P147 – 2569: Adenylosuccinate lyase deficiency presenting as a paroxysmal movement disorder

Abstract

Objective To describe an atypical presentation of the Adenylosuccinate lyase (ADSL) deficiency syndrome. Methods A three year-old boy presented to our clinic because of intractable epilepsy. At the age of 10 months he had a single episode of status epilepticus. At the age of 16 months recurrent episodes of rapid semi-rhythmic jerking movements occurred, involving mostly the upper limbs and spreading homolaterally or contralaterally to other body parts. These attacks started without any apparent trigger, lasted up to a few hours, constantly disappeared during sleep and returned a few minutes after awakening. There was no change of consciousness or behavior. Some of the paroxysms were accompanied by dystonic limb or neck posturing. Ictal Electroencephalogram (EEG) did not show epileptic activity. Ictal surface Electromyography (EMG) demonstrated irregular bursts lasting less than 50 msec. with a frequency of 14 Hz. Results Whole exome sequencing revealed homozygous mutations in the ADSL gene.
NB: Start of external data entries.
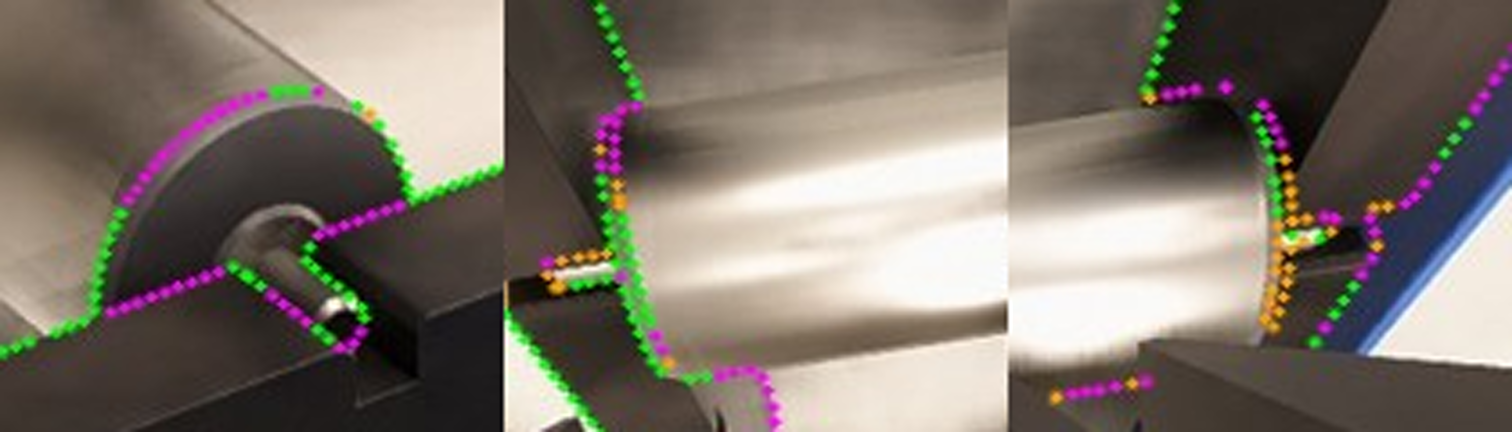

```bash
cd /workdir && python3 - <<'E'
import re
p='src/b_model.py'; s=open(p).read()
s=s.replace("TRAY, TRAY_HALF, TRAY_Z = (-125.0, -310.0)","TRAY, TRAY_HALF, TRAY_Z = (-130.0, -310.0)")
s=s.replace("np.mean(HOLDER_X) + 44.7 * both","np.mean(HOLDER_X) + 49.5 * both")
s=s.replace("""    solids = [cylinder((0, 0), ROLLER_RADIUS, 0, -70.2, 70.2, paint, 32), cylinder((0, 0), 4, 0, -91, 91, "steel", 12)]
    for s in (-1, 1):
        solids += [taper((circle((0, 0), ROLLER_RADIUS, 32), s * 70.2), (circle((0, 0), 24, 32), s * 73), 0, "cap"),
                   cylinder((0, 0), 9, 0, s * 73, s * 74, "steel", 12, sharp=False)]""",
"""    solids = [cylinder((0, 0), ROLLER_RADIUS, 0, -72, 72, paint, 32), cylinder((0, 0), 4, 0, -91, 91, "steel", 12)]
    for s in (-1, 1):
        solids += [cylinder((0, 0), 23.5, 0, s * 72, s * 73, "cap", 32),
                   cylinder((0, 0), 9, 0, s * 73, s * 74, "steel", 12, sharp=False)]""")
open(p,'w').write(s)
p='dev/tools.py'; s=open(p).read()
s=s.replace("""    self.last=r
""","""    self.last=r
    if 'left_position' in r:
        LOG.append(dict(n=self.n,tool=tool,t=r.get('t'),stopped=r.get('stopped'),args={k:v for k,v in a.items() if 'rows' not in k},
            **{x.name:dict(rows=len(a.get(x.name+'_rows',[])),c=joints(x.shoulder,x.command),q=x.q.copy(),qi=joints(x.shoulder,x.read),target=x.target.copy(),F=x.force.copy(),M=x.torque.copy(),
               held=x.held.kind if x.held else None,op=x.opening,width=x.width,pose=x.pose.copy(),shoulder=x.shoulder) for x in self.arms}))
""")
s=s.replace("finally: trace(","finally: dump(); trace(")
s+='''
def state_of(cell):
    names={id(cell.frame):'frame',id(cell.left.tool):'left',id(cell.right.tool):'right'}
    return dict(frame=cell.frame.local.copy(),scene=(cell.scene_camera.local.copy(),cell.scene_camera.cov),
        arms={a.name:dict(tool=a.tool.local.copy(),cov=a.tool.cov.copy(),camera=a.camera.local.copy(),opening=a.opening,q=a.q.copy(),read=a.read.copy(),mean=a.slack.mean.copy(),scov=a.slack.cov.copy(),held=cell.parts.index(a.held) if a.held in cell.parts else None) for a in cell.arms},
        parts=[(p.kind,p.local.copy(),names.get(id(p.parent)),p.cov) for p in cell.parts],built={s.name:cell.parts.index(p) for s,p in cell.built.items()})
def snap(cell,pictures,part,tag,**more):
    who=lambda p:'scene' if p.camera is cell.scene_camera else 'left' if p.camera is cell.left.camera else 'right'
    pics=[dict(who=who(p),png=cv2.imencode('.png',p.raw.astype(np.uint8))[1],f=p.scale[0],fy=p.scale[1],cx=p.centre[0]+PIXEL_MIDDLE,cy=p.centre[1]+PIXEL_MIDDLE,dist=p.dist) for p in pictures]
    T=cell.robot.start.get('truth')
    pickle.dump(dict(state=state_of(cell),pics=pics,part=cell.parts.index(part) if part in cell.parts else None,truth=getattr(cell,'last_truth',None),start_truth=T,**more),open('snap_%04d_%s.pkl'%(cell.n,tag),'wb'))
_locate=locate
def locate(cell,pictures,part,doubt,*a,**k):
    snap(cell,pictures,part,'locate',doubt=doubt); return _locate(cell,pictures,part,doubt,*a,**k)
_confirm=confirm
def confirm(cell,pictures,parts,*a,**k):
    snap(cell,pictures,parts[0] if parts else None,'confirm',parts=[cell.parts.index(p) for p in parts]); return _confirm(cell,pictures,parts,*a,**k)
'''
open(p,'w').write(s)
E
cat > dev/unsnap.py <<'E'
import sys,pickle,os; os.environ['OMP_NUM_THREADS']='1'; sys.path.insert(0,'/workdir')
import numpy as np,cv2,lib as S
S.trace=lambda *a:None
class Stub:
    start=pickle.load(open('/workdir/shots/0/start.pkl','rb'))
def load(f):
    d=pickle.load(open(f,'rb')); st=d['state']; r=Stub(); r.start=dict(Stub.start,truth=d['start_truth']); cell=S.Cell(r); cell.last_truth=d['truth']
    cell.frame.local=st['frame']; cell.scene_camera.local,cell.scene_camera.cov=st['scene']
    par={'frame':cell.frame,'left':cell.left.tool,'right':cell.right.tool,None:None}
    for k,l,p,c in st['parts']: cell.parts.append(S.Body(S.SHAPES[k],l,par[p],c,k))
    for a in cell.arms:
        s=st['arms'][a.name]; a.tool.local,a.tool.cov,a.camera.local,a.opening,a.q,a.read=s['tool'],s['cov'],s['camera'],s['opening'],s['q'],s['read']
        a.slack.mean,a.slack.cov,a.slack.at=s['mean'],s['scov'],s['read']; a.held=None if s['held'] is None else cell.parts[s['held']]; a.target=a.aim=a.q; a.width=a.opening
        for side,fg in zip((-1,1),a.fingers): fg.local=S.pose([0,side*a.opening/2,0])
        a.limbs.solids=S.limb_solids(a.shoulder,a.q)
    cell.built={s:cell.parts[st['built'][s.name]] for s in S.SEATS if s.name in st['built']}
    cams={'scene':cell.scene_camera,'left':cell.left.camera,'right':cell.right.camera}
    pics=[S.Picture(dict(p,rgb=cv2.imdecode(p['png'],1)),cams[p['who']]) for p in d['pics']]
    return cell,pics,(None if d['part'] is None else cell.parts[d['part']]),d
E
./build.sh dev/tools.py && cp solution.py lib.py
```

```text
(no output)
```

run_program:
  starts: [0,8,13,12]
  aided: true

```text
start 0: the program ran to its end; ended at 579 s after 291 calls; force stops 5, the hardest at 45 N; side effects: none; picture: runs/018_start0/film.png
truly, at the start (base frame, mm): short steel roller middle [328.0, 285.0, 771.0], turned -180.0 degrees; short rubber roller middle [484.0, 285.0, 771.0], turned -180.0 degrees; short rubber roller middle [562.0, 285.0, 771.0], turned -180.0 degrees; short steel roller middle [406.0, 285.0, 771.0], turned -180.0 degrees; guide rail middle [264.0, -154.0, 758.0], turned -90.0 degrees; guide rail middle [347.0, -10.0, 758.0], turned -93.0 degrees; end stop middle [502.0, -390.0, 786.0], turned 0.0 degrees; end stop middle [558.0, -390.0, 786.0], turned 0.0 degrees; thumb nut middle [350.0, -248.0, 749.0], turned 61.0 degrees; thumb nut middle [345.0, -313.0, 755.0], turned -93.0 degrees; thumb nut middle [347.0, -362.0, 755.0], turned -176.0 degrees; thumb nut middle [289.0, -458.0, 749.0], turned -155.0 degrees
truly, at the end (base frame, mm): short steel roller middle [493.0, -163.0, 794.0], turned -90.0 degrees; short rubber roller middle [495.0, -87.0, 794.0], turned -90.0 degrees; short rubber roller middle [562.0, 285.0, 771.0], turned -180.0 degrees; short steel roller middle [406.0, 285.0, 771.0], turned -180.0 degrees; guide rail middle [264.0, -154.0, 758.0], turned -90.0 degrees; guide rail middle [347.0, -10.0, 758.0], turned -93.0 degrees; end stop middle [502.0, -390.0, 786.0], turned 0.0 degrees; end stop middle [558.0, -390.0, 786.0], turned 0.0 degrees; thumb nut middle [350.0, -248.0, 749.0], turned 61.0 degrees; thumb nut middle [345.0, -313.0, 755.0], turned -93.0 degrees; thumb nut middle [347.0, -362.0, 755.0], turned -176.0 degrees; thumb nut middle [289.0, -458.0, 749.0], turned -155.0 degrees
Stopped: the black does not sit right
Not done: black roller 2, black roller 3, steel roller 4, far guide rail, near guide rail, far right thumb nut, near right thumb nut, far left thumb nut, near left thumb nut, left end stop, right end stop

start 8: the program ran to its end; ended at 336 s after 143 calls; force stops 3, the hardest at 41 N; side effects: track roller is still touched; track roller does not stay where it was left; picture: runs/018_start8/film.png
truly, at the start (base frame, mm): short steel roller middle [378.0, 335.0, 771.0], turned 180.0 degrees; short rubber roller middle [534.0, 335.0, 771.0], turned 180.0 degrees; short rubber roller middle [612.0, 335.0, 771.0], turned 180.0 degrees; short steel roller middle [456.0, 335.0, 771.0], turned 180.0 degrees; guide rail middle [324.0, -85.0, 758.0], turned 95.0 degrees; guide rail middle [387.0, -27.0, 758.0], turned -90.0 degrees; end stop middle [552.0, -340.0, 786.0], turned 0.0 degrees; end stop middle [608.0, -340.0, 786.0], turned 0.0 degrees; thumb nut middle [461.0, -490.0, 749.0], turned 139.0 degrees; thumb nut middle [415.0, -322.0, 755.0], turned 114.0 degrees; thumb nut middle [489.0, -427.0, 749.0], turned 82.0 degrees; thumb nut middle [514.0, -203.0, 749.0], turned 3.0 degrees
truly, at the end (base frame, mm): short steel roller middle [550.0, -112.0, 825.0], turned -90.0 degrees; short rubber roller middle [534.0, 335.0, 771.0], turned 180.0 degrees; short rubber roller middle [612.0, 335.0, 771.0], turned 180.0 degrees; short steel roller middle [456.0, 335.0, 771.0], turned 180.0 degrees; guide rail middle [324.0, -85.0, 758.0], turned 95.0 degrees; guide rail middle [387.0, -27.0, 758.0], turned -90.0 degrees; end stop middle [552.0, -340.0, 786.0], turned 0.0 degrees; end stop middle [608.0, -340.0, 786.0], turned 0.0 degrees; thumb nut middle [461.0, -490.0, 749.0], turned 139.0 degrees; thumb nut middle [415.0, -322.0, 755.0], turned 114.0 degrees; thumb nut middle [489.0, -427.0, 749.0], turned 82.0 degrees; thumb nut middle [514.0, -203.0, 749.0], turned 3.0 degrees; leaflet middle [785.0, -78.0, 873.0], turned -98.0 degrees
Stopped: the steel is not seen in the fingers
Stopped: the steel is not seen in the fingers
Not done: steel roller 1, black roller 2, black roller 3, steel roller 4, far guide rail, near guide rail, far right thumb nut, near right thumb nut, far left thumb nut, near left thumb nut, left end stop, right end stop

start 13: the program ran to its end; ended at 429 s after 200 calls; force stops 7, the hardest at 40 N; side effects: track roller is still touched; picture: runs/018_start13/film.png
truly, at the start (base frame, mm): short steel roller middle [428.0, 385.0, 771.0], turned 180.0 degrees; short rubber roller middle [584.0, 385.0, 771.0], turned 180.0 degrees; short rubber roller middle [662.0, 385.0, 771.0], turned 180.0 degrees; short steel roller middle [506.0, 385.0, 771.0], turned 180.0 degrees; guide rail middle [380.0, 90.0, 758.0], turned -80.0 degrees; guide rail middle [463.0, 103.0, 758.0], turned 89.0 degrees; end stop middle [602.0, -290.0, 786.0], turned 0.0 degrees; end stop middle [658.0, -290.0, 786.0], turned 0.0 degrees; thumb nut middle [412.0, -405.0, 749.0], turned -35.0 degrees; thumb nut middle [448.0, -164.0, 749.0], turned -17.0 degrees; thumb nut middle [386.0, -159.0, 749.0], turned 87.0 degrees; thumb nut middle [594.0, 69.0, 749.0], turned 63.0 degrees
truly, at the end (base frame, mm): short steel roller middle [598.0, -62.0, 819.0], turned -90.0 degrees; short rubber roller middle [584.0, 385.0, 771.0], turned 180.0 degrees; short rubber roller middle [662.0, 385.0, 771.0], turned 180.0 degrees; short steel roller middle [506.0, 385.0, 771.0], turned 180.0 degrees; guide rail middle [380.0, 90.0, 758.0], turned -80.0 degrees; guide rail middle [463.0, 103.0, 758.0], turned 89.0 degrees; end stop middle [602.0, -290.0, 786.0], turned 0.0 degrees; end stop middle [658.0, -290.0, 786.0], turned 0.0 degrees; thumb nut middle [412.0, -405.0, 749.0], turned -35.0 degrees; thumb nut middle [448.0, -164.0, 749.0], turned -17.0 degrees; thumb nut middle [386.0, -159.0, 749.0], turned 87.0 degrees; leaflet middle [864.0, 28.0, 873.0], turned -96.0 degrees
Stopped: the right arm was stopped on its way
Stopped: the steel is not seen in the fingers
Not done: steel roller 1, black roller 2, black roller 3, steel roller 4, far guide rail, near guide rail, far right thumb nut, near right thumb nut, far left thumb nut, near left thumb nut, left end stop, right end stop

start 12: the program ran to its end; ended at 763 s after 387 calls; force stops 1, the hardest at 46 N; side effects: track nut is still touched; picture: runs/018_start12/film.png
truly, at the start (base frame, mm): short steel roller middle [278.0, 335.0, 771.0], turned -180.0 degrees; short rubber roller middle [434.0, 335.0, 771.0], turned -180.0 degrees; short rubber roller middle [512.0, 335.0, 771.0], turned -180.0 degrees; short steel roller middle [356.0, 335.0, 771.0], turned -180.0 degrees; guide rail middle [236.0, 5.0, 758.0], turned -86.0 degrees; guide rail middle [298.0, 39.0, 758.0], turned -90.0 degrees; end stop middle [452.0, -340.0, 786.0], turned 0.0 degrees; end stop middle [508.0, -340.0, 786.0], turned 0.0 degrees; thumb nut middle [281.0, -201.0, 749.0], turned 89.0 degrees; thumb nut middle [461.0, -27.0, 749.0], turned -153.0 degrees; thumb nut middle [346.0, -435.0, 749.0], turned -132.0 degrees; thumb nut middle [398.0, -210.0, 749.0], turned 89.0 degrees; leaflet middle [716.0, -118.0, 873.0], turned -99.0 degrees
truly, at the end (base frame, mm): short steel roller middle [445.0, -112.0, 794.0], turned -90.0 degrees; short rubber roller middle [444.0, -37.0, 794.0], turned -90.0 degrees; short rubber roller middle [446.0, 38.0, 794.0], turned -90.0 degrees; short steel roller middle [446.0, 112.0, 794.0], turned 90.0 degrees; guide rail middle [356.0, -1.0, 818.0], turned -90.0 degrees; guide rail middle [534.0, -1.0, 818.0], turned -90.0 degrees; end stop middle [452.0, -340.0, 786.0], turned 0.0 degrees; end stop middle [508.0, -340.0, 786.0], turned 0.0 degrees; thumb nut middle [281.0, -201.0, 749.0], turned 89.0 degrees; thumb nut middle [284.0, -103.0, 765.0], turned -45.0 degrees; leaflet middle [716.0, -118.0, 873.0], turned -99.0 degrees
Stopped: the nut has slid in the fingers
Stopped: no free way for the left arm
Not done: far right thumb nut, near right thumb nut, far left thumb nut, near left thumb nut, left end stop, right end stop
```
The diagnosis was confirmed by highly elevated urine succinyladenosine. Treatment with ketogenic diet significantly improved these paroxysmal attacks. Conclusion ADSL deficiency is a defect of purine metabolism. The disorder can present with a wide spectrum of symptoms. Epilepsy, usually intractable is the most constant feature. Our patient has a unique phenotype: only one unprovoked seizure and a paroxysmal movement disorder which is the most predominant feature.